Transfiguração c. 1517 Rafael (460x280cm) Museu do Vaticano, Roma

De Piero della Francesca, passando por Paolo Ucello até Andrea Mantegna e Sandro Botticelli, na Itália, e de Jan van Eyck a Rogier van der Weyen, em Flandres, a arte cristã viveu momentos de esplendor no século XV. Já marcado pelas idéias humanistas do Renascimento, o chamado Quattrocento assistiu ao aparecimento de uma pintura mais racional, tendência que viria a se desenvolver plenamente no século seguinte através de gigantes como Michelangelo Buonarroti – que provocou polêmica ao sensualizar personagens bíblicos –, Leonardo da Vinci e Rafaello Sanzio, o Rafael, cuja Transfiguração (1517) evoca de forma quase milagrosa os mundos material e espiritual. Sua comovente dramaticidade, no entanto, nem de perto atinge a do vizinho século XVII, quando se viveu o último grande momento da arte cristã, coroada pelo fúria criativa do genial Michelangelo Merisi Caravaggio.
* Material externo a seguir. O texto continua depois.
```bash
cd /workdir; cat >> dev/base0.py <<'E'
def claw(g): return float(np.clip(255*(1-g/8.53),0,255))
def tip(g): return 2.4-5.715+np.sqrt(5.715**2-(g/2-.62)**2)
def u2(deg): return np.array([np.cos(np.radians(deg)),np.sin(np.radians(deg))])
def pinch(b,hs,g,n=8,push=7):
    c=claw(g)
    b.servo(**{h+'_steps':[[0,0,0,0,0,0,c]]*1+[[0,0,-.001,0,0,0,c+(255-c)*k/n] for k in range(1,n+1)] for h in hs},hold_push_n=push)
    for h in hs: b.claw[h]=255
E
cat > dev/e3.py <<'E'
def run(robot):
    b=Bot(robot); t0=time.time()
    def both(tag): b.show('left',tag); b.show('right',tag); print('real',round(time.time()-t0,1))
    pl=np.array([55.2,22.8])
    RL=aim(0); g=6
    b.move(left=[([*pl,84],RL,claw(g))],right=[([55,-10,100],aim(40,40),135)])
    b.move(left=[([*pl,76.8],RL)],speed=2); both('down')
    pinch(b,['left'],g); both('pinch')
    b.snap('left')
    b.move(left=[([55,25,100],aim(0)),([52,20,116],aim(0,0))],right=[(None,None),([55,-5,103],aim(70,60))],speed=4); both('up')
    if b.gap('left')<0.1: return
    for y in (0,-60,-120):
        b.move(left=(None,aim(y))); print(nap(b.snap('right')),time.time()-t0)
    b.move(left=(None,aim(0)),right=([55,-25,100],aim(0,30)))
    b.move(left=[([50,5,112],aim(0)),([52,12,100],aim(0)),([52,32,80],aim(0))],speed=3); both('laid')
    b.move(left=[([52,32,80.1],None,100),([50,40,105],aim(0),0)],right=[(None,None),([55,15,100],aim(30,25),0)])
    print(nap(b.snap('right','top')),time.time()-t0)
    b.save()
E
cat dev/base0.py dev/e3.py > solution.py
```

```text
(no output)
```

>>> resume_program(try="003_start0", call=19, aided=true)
Mestre do claro-escuro, Caravaggio aplicou à arte a exaltação religiosa da Contra-Reforma, revolucionando os temas sacros ao trocar o simbolismo pelas espetaculares cenas naturalistas. Inspirada numa passagem do Evangelho de São João (“Bem-aventurados os que não viram e acreditaram”), sua tela A incredulidade de São Tomé (1601-2) resume o dilema que sempre acompanhou o cristianismo. Se para um fiel não é preciso ver para crer, não se deve discordar dos frades franciscanos. Eles defendiam que os sentimentos são mais estimulados pelas coisas vistas do que pelas ditas.